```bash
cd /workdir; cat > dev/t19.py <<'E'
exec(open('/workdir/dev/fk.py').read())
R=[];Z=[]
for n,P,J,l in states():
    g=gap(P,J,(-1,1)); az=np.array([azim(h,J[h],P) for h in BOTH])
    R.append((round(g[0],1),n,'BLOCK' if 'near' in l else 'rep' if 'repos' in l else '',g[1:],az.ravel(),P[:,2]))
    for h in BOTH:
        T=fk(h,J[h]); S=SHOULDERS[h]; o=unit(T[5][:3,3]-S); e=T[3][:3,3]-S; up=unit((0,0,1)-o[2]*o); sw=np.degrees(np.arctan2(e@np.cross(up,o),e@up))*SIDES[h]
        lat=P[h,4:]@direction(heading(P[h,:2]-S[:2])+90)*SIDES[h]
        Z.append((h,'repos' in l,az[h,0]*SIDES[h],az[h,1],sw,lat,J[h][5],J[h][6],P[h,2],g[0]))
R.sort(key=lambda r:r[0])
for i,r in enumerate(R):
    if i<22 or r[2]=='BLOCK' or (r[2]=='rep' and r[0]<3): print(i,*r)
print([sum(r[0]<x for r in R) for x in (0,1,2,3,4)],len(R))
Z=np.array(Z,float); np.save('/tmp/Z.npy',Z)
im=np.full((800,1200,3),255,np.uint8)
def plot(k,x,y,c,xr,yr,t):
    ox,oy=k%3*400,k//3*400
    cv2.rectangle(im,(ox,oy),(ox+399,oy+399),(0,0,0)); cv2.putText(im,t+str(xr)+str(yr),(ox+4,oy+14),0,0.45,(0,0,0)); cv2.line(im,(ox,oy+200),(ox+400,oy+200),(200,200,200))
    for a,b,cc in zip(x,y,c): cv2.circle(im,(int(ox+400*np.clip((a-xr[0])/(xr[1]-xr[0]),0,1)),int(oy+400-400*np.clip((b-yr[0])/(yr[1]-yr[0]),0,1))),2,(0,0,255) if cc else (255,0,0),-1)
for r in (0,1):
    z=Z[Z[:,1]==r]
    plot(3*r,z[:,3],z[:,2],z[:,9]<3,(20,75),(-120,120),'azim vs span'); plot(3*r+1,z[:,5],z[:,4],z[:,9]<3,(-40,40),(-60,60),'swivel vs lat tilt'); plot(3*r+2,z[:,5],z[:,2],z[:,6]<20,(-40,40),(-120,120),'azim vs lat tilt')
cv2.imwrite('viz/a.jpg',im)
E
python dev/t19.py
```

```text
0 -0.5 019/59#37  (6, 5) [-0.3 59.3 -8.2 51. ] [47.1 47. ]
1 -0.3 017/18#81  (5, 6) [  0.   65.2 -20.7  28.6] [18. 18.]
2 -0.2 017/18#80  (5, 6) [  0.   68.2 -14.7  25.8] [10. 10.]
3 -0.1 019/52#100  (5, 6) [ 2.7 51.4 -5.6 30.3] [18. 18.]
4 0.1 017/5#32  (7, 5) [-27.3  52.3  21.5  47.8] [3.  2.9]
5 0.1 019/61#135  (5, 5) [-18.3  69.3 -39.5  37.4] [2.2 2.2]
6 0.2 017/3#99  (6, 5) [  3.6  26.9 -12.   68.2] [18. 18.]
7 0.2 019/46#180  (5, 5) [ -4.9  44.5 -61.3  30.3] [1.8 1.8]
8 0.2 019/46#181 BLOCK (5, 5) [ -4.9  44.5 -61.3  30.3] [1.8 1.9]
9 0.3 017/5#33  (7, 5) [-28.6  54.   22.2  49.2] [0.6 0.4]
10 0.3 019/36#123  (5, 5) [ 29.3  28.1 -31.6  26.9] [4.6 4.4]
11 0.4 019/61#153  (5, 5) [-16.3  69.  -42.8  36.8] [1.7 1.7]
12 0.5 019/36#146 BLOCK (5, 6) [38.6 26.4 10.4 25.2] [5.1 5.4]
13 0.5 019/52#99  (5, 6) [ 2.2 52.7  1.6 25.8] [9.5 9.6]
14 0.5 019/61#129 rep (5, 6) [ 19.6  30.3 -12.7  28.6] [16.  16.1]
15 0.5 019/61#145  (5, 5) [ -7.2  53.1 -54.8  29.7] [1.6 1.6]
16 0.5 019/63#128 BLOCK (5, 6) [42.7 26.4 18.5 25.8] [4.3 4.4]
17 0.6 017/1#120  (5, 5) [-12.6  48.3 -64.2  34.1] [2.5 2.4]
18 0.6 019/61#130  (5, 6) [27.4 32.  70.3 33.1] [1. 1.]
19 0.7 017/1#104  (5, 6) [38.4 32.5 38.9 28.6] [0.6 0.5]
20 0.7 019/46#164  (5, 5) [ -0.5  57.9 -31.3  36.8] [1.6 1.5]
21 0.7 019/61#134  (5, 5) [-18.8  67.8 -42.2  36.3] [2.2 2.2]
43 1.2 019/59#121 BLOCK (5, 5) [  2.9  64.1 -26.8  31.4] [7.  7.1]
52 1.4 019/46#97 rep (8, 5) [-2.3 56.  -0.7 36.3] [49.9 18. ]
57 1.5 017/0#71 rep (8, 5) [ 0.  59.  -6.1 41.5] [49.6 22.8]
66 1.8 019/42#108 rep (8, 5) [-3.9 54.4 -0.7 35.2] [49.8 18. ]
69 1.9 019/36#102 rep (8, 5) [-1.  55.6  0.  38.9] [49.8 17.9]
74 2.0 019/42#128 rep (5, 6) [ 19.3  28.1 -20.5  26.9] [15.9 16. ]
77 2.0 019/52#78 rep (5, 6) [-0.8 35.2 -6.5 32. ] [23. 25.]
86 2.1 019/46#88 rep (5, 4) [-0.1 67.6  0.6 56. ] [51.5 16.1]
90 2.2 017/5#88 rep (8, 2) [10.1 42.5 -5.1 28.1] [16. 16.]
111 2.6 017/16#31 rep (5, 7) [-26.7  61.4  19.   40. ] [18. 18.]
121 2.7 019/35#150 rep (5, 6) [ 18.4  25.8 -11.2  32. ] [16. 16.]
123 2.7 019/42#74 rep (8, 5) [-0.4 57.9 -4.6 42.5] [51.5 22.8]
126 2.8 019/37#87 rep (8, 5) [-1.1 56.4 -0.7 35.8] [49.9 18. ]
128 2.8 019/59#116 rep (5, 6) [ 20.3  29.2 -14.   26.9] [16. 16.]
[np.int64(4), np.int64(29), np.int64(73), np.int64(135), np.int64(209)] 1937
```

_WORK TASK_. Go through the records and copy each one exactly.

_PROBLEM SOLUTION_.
```bash
cd /workdir; cat > dev/t19.py <<'E'
exec(open('/workdir/dev/fk.py').read())
R=[];Z=[]
for n,P,J,l in states():
    g=gap(P,J,(-1,1)); az=np.array([azim(h,J[h],P) for h in BOTH])
    R.append((round(g[0],1),n,'BLOCK' if 'near' in l else 'rep' if 'repos' in l else '',g[1:],az.ravel(),P[:,2]))
    for h in BOTH:
        T=fk(h,J[h]); S=SHOULDERS[h]; o=unit(T[5][:3,3]-S); e=T[3][:3,3]-S; up=unit((0,0,1)-o[2]*o); sw=np.degrees(np.arctan2(e@np.cross(up,o),e@up))*SIDES[h]
        lat=P[h,4:]@direction(heading(P[h,:2]-S[:2])+90)*SIDES[h]
        Z.append((h,'repos' in l,az[h,0]*SIDES[h],az[h,1],sw,lat,J[h][5],J[h][6],P[h,2],g[0]))
R.sort(key=lambda r:r[0])
for i,r in enumerate(R):
    if i<22 or r[2]=='BLOCK' or (r[2]=='rep' and r[0]<3): print(i,*r)
print([sum(r[0]<x for r in R) for x in (0,1,2,3,4)],len(R))
Z=np.array(Z,float); np.save('/tmp/Z.npy',Z)
im=np.full((800,1200,3),255,np.uint8)
def plot(k,x,y,c,xr,yr,t):
    ox,oy=k%3*400,k//3*400
    cv2.rectangle(im,(ox,oy),(ox+399,oy+399),(0,0,0)); cv2.putText(im,t+str(xr)+str(yr),(ox+4,oy+14),0,0.45,(0,0,0)); cv2.line(im,(ox,oy+200),(ox+400,oy+200),(200,200,200))
    for a,b,cc in zip(x,y,c): cv2.circle(im,(int(ox+400*np.clip((a-xr[0])/(xr[1]-xr[0]),0,1)),int(oy+400-400*np.clip((b-yr[0])/(yr[1]-yr[0]),0,1))),2,(0,0,255) if cc else (255,0,0),-1)
for r in (0,1):
    z=Z[Z[:,1]==r]
    plot(3*r,z[:,3],z[:,2],z[:,9]<3,(20,75),(-120,120),'azim vs span'); plot(3*r+1,z[:,5],z[:,4],z[:,9]<3,(-40,40),(-60,60),'swivel vs lat tilt'); plot(3*r+2,z[:,5],z[:,2],z[:,6]<20,(-40,40),(-120,120),'azim vs lat tilt')
cv2.imwrite('viz/a.jpg',im)
E
python dev/t19.py
```

```text
0 -0.5 019/59#37  (6, 5) [-0.3 59.3 -8.2 51. ] [47.1 47. ]
1 -0.3 017/18#81  (5, 6) [  0.   65.2 -20.7  28.6] [18. 18.]
2 -0.2 017/18#80  (5, 6) [  0.   68.2 -14.7  25.8] [10. 10.]
3 -0.1 019/52#100  (5, 6) [ 2.7 51.4 -5.6 30.3] [18. 18.]
4 0.1 017/5#32  (7, 5) [-27.3  52.3  21.5  47.8] [3.  2.9]
5 0.1 019/61#135  (5, 5) [-18.3  69.3 -39.5  37.4] [2.2 2.2]
6 0.2 017/3#99  (6, 5) [  3.6  26.9 -12.   68.2] [18. 18.]
7 0.2 019/46#180  (5, 5) [ -4.9  44.5 -61.3  30.3] [1.8 1.8]
8 0.2 019/46#181 BLOCK (5, 5) [ -4.9  44.5 -61.3  30.3] [1.8 1.9]
9 0.3 017/5#33  (7, 5) [-28.6  54.   22.2  49.2] [0.6 0.4]
10 0.3 019/36#123  (5, 5) [ 29.3  28.1 -31.6  26.9] [4.6 4.4]
11 0.4 019/61#153  (5, 5) [-16.3  69.  -42.8  36.8] [1.7 1.7]
12 0.5 019/36#146 BLOCK (5, 6) [38.6 26.4 10.4 25.2] [5.1 5.4]
13 0.5 019/52#99  (5, 6) [ 2.2 52.7  1.6 25.8] [9.5 9.6]
14 0.5 019/61#129 rep (5, 6) [ 19.6  30.3 -12.7  28.6] [16.  16.1]
15 0.5 019/61#145  (5, 5) [ -7.2  53.1 -54.8  29.7] [1.6 1.6]
16 0.5 019/63#128 BLOCK (5, 6) [42.7 26.4 18.5 25.8] [4.3 4.4]
17 0.6 017/1#120  (5, 5) [-12.6  48.3 -64.2  34.1] [2.5 2.4]
18 0.6 019/61#130  (5, 6) [27.4 32.  70.3 33.1] [1. 1.]
19 0.7 017/1#104  (5, 6) [38.4 32.5 38.9 28.6] [0.6 0.5]
20 0.7 019/46#164  (5, 5) [ -0.5  57.9 -31.3  36.8] [1.6 1.5]
21 0.7 019/61#134  (5, 5) [-18.8  67.8 -42.2  36.3] [2.2 2.2]
43 1.2 019/59#121 BLOCK (5, 5) [  2.9  64.1 -26.8  31.4] [7.  7.1]
52 1.4 019/46#97 rep (8, 5) [-2.3 56.  -0.7 36.3] [49.9 18. ]
57 1.5 017/0#71 rep (8, 5) [ 0.  59.  -6.1 41.5] [49.6 22.8]
66 1.8 019/42#108 rep (8, 5) [-3.9 54.4 -0.7 35.2] [49.8 18. ]
69 1.9 019/36#102 rep (8, 5) [-1.  55.6  0.  38.9] [49.8 17.9]
74 2.0 019/42#128 rep (5, 6) [ 19.3  28.1 -20.5  26.9] [15.9 16. ]
77 2.0 019/52#78 rep (5, 6) [-0.8 35.2 -6.5 32. ] [23. 25.]
86 2.1 019/46#88 rep (5, 4) [-0.1 67.6  0.6 56. ] [51.5 16.1]
90 2.2 017/5#88 rep (8, 2) [10.1 42.5 -5.1 28.1] [16. 16.]
111 2.6 017/16#31 rep (5, 7) [-26.7  61.4  19.   40. ] [18. 18.]
121 2.7 019/35#150 rep (5, 6) [ 18.4  25.8 -11.2  32. ] [16. 16.]
123 2.7 019/42#74 rep (8, 5) [-0.4 57.9 -4.6 42.5] [51.5 22.8]
126 2.8 019/37#87 rep (8, 5) [-1.1 56.4 -0.7 35.8] [49.9 18. ]
128 2.8 019/59#116 rep (5, 6) [ 20.3  29.2 -14.   26.9] [16. 16.]
[np.int64(4), np.int64(29), np.int64(73), np.int64(135), np.int64(209)] 1937
```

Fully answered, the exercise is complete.